Comentário à Resposta da Congregação para o Culto divino e a Disciplina dos Sacramentos de outubro de 2001

Nos encontramos ante uma Resposta de interesse prático. Quiçá em ocasiões, na práxis pastoral se dificultou o acesso ao sacramento da Penitência durante a celebração da Missa -às vezes, mediante normas de direito particular, recomendando que se acuda em outros momentos- . O qual, em alguns casos, contrastou com os costumes dos fiéis, que muitas vezes pediam este Sacramento aproveitando que iam a Missa do domingo ou em outras ocasiões. Quiçá o fiel havia adquirido um costume, mantido durante muitos anos, de confessar-se com ocasião do cumprimento do preceito dominical.

Desde faz um tempo, a conseqüência da melhor reflexão sobre o sacramento da Eucaristia, e da necessidade de participação ativa dos fiéis na celebração da Missa, como fruto das diretrizes emanadas pelo Concílio Vaticano II, se chegou à situação descrita, na que em pouco tempo se mudou a prática pastoral.

Outro dos motivos que se propugnaram na prática que se comenta é o indicado pela própria Resposta em seu primeiro parágrafo: a melhor celebração do sacramento da Penitência. Certamente o confessor atende melhor a um fiel quando este se aproxima à Penitência com tempo por diante, e não necessita fazer caso da fila que há detrás, de outros fiéis que estão esperando seu turno, e desejam que lhes chegue antes de que termine a Missa.

É por isso que se coloca verdadeiramente a dúvida da oportunidade da celebração simultânea de ambos Sacramentos.

Em sua Resposta, a Congregação, depois de analisar alguma das motivações alegadas, oferece uma interpretação das normas aplicáveis, que também tenta conjugar os direitos dos fiéis.

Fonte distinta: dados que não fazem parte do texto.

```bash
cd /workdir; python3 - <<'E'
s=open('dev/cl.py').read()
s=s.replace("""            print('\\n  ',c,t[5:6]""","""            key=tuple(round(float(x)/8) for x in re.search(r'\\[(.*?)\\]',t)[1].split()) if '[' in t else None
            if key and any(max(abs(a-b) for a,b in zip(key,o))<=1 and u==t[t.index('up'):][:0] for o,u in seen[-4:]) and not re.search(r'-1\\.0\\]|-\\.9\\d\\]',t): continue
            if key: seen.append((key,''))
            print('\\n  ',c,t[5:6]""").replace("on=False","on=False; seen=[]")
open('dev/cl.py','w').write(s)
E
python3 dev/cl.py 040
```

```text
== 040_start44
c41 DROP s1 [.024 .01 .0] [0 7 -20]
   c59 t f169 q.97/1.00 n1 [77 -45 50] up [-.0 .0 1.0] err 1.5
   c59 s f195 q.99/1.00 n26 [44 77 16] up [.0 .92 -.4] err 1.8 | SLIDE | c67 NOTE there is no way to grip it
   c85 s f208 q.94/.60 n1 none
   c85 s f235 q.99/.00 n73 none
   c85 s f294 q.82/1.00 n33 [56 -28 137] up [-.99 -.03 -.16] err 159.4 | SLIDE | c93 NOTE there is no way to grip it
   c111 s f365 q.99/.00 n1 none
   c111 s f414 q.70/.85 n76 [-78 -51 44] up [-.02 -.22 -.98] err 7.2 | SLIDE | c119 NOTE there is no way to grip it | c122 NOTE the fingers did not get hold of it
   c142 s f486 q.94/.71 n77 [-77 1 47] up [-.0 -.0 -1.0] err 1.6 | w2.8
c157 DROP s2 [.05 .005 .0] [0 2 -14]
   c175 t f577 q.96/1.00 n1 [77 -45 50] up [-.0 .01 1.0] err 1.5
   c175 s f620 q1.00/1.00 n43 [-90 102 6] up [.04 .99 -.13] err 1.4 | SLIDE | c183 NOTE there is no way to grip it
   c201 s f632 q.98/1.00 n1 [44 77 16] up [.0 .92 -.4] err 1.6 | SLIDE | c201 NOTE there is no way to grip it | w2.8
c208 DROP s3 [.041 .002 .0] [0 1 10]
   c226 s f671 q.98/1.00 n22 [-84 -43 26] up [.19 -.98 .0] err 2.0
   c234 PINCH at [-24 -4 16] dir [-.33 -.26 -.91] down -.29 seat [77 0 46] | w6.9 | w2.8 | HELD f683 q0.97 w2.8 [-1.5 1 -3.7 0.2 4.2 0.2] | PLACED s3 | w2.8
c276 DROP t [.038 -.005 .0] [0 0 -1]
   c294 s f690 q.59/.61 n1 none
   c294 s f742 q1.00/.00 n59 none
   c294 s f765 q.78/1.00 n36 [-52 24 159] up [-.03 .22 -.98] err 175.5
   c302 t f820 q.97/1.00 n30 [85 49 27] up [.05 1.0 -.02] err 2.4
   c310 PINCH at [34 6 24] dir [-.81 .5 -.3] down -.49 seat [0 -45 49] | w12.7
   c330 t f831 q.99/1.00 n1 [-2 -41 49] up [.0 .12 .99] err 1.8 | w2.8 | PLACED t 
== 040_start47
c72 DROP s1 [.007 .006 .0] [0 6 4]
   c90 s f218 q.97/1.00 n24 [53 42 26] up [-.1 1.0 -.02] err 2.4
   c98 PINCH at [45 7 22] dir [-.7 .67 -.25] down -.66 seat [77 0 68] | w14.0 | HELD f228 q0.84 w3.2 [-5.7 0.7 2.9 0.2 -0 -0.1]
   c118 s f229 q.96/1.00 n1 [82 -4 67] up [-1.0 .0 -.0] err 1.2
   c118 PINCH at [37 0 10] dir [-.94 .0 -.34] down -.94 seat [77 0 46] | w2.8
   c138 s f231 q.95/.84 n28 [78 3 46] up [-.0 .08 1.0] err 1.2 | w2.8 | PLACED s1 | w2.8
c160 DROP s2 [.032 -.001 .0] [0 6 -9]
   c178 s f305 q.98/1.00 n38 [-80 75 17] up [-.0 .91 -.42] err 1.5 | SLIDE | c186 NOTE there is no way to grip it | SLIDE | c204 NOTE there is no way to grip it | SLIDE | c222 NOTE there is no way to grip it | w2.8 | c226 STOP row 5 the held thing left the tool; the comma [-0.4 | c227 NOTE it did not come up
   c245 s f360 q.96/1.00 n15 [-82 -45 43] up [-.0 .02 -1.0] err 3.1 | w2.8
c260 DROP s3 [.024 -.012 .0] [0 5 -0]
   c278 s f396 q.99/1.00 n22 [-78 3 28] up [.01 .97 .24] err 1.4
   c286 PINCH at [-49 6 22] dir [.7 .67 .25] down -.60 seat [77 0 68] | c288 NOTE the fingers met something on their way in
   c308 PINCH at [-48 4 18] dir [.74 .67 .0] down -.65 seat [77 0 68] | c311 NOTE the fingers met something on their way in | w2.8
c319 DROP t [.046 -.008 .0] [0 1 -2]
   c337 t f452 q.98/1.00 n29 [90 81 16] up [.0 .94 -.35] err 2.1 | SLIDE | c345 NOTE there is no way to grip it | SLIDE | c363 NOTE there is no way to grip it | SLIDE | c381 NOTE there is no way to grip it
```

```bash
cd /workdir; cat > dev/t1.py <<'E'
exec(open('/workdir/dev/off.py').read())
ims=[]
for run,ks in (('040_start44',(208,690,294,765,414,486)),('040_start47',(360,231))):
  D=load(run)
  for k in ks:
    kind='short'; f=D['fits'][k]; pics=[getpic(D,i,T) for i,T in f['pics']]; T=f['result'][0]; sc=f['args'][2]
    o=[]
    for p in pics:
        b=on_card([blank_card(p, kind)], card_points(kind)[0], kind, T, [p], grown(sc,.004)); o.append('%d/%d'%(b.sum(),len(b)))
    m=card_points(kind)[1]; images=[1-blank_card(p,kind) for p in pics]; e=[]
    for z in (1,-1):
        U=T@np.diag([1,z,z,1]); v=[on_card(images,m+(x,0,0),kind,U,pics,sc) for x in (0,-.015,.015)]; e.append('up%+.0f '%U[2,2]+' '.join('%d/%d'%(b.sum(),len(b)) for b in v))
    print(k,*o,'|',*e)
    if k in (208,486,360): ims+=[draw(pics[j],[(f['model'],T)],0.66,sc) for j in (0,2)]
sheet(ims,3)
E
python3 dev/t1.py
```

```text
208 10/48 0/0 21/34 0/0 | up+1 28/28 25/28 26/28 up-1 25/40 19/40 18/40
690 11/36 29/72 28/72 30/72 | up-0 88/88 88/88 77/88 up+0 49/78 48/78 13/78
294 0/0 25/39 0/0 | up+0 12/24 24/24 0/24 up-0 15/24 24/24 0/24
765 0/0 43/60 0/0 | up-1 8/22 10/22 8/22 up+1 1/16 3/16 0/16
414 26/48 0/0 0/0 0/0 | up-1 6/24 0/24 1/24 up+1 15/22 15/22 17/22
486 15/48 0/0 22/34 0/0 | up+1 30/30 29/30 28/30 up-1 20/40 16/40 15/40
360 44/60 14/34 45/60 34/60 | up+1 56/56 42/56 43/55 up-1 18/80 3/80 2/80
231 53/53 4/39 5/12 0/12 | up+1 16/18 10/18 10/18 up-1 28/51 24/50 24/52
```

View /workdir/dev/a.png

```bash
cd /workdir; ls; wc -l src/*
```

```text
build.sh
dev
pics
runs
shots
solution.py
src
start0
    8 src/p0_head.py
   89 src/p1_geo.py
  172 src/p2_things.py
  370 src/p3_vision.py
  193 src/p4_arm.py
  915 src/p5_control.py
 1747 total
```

Com efeito, nos recorda a Congregação que se deve ter em conta que os fiéis tem o direito de receber o sacramento da Penitência sempre que o peçam razoavelmente. E este é o miolo da questão: nenhuma interpretação pode obviar uma indicação tão clara do Código de Direito Canônico, e, dito assim, seria abusiva uma interpretação que esquivasse um direito dos fiéis. A questão radica na razoabilidade de pedir a confissão durante a Missa. A Congregação, no texto que se comenta, ainda que não o aborda explicitamente, dá a entender -a meu juízo claramente- que tal petição a considera razoável. Por quê? Tampouco o explica, mas facilmente se pode aduzir que a Congregação prefere proteger o direito dos fiéis. Assim, dentre as diversas interpretações das normas em jogo, se escolhem as que protegem o direito dos fiéis a confessar-se em qualquer lugar e modo. O qual, como se assinala na Resposta, não é arbitrário -seria um erro-, senão que encontra seu respaldo no Código de direito canônico.

Conclui o documento com algumas indicações práticas, que seguramente, se devem ter em conta à hora de organizar a atenção pastoral dos fiéis. Isto, no caso -se entende- de que no lugar não tenha norma de direito particular aplicável; se este é o caso, a meu juízo, se deveria obedecer ao que esta indique.